Owned Solar Panels (Paid in Full)
If you purchased solar panels outright and they are permanently installed on the roof, they are generally classified as fixtures under Florida law. Fixtures are part of the real property and transfer with the property when it is sold — including at a foreclosure sale.
This means the new owner gets the solar panels along with the house. You cannot remove them without potentially facing a claim for property damage. The panels actually increase the property's value at auction, which can help reduce your deficiency exposure.
Financed Solar Panels (Solar Loan)
If you financed the solar panels through a solar-specific loan, the situation is more complicated. Solar lenders often file a UCC (Uniform Commercial Code) financing statement to secure their interest in the panels. This creates a competing lien:
- The mortgage lender has a lien on the real property (house and fixtures)
- The solar lender claims a security interest in the panels specifically
In a foreclosure, the question becomes whether the panels are fixtures (part of the real property, subject to the mortgage lien) or personal property (subject to the solar lender's UCC filing). This is a legal question that courts decide based on factors like how permanently the panels are attached, the intent of the parties, and the specific contract language.
If the solar loan is still outstanding after foreclosure, you remain personally liable for the balance. The solar lender can pursue you for repayment regardless of what happens to the property.
Leased Solar Panels
Solar leases are fundamentally different because you never owned the panels — the leasing company does. The panels are their property installed on your roof under a lease agreement.
After foreclosure:
- The lease is a personal contract between you and the solar company
- The panels remain the solar company's property
- The new property owner may be asked to assume the lease
- If the new owner refuses, the solar company may need to remove the panels
- Your lease obligation may continue even after you lose the property, depending on the contract terms
Solar leases are typically 20 to 25 years with early termination fees of $10,000 to $20,000 or more. Review your lease carefully with an attorney to understand your obligations after foreclosure.
PACE Financing: The Super-Lien Problem
PACE loans (Property Assessed Clean Energy) are a special category of solar financing that creates the most significant issues in foreclosure. PACE loans are structured as property tax assessments, which means they have the same priority as property taxes — ahead of the mortgage.
This super-priority status means:
- The PACE assessment survives the mortgage foreclosure
- The new owner takes the property subject to the remaining PACE payments
- This reduces what buyers will bid at auction (reducing property value)

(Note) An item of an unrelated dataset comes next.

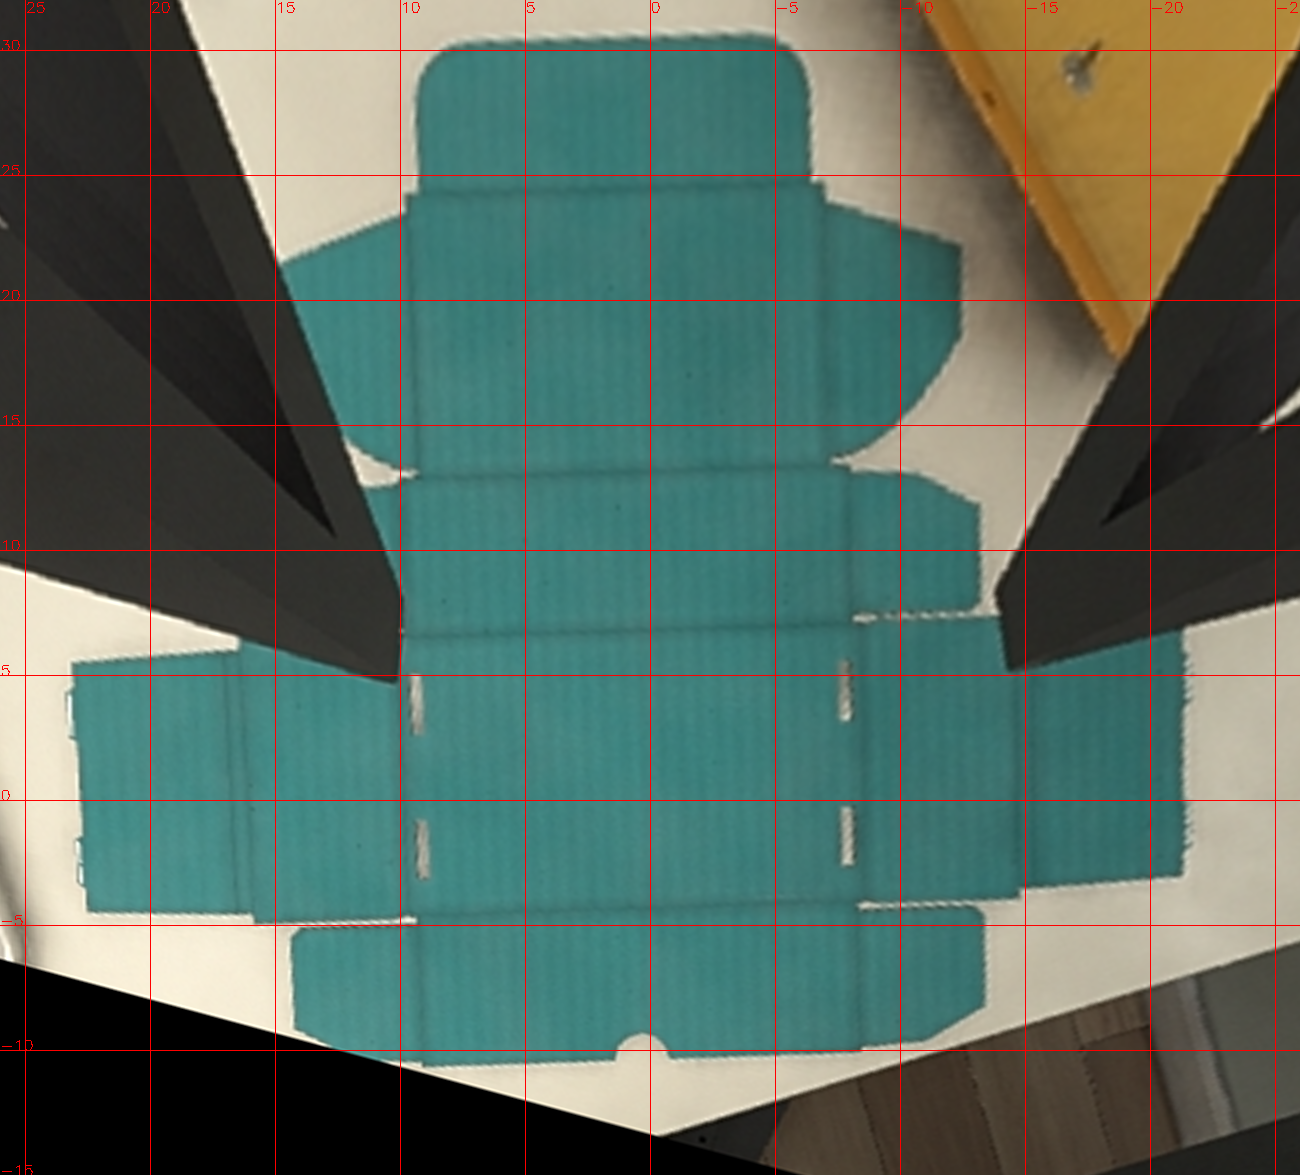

- Many mortgage lenders refuse to allow PACE financing for this reason
If you have a PACE assessment and are facing foreclosure, the combination of the mortgage debt and the PACE obligation may make the property particularly difficult to sell. A short sale may need to address both the mortgage and the PACE assessment to clear title for the buyer.
Impact on Selling Before Foreclosure
Barrett Henry, a REALTOR with 23+ years of real estate experience and Broker Associate at REMAX Collective, notes that solar panels can complicate a pre-foreclosure sale in several ways:
- Buyers may not want to assume a solar lease
- Solar loan payoffs must be factored into the sale proceeds
- PACE assessments must be satisfied at closing
- UCC filings from solar lenders can cloud the title
Despite these complications, selling before foreclosure is still often the best option for preserving your credit and avoiding a deficiency judgment. An experienced agent can work through the solar-related issues as part of the sale process.
Steps to Take If You Have Solar Panels and Face Foreclosure
- Determine your solar arrangement — owned, financed, leased, or PACE
- Review your contract — understand your obligations, transfer provisions, and termination costs
- Contact the solar company — inform them of the foreclosure and discuss options
- Factor solar debt into your strategy — any exit plan (sale, short sale, bankruptcy) must account for the solar obligation
- Consult an attorney — solar panel issues in foreclosure involve complex lien priority questions
Have solar panels and facing foreclosure? Contact us today for a free consultation. We can help you navigate the additional complexities.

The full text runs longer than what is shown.